You can fly in, hike in, or “mush in,” but you cannot drive in! Gates of the Arctic National Park is inside the Arctic Circle, making it the most northern as well as the most remote of the national parks. It is unaltered, untamed wilderness with no roads, established trails, designated campgrounds, or cell service.
In Gates of the Arctic, you see the world as seven thousand years of human ancestry encountered it. Caribou, grizzly and black bear, Dall sheep, musk ox, wolves, fox, and moose wander the land making the most of a short summer season, tending to the matters of making life and then moving on to escape the harshness of the long polar winter.
Of course, travelers to Gates of the Arctic National Park aren’t the first to experience the wilderness. If we turn to scripture, Abraham, Moses, Elijah, John the Baptist, and Jesus all experienced the wilderness. And through church history, a host of known and unknown mystics and ascetics spent time in the wilderness.
Some ran away from the distractions of life or to break the daily routine in favor of a new way of being.
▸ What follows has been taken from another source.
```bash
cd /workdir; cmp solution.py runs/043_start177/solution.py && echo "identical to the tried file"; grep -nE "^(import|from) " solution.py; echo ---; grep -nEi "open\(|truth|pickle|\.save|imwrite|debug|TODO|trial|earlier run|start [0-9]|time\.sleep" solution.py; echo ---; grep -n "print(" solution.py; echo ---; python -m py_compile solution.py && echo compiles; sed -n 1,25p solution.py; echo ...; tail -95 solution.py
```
Others ran toward an encounter with God or to discover the sacred in spaces where it dwells less camouflaged by the secular.
In Gates of the Arctic National Park, the wilderness is marked by mountains and wild rivers that meander through glacier-carved valleys. In scripture, the wilderness more often a rocky, daunting area of cliffs and caves, the haunt of wild beasts. Scripturally, the wilderness was a place generally avoided for fear of what lurked behind the rocks and hidden in the caves. It was an unsafe and terrifying place.
We know something of the wilderness too. Some of us know something of a physical wilderness, and some of us even choose to go to such places. We choose to turn off our cell phones, pack forty pounds of food, clothing and supplies and go into the wilderness, sleep on the ground, and play the game “is that sweat or an ant.”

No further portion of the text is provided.